Knowledge-Graph-UI (KG-UI) is an open-source web-based user interface built for KGs stored in Neo4j. The UI features Cypher queries for viewing immediate neighbors as well as shortest paths between two entities. Additionally, the API can be extended to add other functions such as enrichment analy...
Overview
KG-UI is an innovative knowledge graph user interface designed specifically for Neo4j knowledge graph databases, making it a valuable tool for bioinformatics applications. With its intuitive design and robust capabilities, it provides users the resources they need to effectively manage and interact with complex datasets.
Whether you’re a researcher looking to harness the power of knowledge graphs or a developer seeking to integrate this technology into your applications, KG-UI offers an accessible starting point with its comprehensive Jupyter notebooks that guide users through various processes, from creating assertions to setting up the interface.
Features
- User-Friendly Interface: KG-UI simplifies the interaction with Neo4j databases, providing a clean and intuitive layout for easier navigation and data manipulation.

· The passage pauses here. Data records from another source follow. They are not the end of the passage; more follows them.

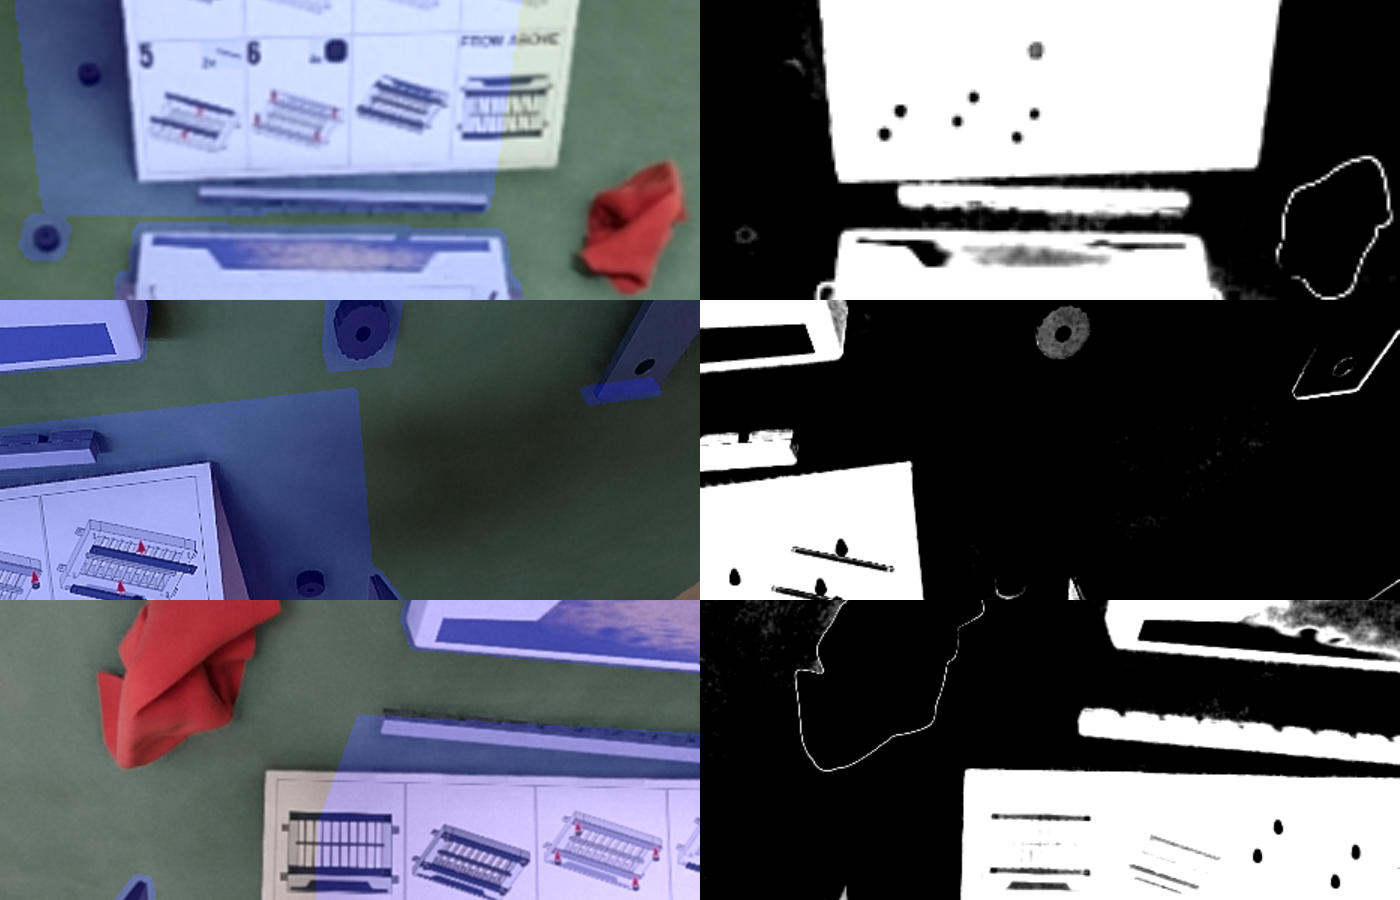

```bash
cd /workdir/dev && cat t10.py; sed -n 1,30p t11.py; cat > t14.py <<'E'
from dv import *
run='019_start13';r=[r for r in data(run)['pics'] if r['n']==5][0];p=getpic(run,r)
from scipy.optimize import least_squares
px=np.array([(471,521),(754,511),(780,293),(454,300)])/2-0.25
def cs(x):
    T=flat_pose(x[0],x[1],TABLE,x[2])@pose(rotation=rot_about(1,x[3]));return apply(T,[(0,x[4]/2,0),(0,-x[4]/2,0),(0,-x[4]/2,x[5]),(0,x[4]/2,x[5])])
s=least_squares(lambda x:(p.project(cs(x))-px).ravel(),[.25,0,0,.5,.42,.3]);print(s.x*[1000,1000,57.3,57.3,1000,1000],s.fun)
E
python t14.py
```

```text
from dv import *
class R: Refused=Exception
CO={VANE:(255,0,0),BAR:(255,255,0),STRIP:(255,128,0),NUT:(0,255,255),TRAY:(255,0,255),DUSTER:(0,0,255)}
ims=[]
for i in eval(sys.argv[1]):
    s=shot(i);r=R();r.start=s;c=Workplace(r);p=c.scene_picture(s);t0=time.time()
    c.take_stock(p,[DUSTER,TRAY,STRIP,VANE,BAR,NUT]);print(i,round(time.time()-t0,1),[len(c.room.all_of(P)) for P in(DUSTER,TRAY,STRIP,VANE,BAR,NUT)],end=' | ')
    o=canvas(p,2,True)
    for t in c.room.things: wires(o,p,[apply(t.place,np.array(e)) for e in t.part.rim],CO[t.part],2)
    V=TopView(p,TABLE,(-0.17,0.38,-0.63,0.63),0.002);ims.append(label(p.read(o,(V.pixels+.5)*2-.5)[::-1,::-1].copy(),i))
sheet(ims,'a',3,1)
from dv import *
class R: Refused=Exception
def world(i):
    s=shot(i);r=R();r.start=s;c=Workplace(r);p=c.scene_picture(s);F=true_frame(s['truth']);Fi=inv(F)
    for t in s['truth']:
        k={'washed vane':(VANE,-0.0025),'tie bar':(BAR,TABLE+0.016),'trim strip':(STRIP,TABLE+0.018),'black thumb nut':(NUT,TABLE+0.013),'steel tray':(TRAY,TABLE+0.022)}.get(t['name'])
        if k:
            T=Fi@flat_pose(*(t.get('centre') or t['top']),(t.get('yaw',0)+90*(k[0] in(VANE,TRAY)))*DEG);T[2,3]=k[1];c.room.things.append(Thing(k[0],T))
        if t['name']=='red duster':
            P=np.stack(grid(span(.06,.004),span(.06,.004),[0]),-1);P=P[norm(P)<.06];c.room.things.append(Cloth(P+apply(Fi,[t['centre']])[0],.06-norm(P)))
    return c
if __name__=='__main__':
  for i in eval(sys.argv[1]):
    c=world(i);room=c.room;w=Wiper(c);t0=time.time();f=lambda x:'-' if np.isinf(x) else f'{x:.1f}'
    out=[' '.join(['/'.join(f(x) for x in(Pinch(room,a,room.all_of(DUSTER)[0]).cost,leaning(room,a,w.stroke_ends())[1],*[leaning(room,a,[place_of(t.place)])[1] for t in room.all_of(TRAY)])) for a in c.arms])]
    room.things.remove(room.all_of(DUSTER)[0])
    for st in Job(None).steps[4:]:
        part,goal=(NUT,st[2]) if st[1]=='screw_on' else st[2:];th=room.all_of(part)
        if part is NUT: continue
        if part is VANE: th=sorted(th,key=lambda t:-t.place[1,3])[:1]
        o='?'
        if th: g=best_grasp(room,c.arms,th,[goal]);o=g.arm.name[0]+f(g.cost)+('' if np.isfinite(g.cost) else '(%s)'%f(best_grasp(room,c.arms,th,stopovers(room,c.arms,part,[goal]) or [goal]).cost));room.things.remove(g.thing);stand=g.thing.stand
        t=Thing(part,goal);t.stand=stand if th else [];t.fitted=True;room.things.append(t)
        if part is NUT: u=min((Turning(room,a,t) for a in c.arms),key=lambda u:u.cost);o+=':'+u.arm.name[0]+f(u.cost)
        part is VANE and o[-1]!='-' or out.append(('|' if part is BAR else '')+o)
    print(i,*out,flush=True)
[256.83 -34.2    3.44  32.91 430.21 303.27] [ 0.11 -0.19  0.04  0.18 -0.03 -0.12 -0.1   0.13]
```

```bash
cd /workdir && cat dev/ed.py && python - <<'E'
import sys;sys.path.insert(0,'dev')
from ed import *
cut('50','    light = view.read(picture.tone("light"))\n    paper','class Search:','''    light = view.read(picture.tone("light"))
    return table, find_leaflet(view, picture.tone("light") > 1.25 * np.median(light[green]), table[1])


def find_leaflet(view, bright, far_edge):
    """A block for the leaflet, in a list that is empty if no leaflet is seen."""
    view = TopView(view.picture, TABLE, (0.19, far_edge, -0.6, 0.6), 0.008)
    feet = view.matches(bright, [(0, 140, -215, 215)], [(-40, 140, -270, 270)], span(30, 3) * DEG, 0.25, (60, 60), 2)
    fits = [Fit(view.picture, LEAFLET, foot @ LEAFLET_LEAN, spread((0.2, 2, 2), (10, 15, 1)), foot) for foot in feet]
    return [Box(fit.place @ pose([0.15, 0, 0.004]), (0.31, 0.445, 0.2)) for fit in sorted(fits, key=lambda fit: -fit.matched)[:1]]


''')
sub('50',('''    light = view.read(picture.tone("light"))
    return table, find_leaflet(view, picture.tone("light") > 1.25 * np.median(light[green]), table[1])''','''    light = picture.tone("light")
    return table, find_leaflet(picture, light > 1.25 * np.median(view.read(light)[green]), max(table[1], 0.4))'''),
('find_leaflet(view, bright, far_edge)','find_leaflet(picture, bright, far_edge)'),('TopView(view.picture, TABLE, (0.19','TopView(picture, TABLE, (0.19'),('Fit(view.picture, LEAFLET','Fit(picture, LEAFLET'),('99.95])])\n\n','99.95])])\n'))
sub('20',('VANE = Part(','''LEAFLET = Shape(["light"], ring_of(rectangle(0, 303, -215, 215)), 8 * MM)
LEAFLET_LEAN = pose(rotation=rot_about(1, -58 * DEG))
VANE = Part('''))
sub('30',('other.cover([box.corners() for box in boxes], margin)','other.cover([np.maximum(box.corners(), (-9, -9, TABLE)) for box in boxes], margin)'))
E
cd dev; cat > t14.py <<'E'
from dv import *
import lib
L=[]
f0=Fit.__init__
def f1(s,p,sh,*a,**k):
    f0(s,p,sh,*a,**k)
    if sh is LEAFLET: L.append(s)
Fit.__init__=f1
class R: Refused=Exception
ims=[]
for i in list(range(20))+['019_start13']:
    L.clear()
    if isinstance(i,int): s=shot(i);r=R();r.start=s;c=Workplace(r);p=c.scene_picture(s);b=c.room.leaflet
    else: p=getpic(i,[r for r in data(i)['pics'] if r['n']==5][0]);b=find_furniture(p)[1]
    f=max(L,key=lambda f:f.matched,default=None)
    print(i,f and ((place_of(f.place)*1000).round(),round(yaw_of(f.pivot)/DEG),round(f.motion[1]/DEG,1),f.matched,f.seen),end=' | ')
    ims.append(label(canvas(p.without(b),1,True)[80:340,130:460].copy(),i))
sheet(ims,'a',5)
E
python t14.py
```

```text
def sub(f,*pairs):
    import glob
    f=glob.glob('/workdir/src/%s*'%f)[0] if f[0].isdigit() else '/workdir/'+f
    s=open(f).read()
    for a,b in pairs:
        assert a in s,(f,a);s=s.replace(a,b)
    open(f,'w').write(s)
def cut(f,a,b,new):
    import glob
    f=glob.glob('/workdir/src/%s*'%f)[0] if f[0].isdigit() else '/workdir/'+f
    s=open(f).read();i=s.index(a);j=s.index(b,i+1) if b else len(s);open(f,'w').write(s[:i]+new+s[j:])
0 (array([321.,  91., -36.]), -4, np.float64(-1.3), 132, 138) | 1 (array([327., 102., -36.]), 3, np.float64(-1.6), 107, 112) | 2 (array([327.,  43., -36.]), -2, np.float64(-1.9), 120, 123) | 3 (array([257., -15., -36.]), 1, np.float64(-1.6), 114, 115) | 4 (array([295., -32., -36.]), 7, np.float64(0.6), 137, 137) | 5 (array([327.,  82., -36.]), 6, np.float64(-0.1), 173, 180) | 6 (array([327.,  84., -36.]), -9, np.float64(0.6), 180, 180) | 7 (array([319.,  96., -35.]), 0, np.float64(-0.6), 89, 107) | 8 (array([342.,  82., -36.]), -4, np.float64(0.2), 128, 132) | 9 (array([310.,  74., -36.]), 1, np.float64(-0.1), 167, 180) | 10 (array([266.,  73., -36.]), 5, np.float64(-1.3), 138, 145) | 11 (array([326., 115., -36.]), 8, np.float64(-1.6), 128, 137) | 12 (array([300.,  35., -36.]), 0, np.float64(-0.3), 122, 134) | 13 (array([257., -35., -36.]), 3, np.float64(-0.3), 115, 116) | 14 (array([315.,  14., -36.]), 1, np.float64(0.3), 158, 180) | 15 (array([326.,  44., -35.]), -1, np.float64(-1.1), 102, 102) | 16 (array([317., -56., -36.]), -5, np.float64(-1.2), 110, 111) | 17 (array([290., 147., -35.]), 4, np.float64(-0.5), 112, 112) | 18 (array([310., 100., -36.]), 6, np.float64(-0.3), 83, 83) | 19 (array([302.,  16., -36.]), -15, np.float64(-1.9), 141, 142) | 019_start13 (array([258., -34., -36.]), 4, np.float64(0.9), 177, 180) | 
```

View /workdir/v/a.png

- Comprehensive Tutorials: The included Jupyter notebooks cover essential topics such as Cypher language, assertions creation, and user interface setup, making it easy for users of all skill levels to get started.
- Local Deployment: Running the interface locally is straightforward, requiring simple commands to launch the application for immediate access via a web browser.
- Kubernetes Installation: Seamlessly deploy KG-UI with Kubernetes, enabling users to scale their operations efficiently and manage containerized applications with ease.
- Customization Options: Users can tailor the user interface to fit their specific needs, with detailed examples provided for various customization options.
- Video Tutorials Available: A series of video tutorials help users visualize key concepts and practices, making learning more engaging and effective.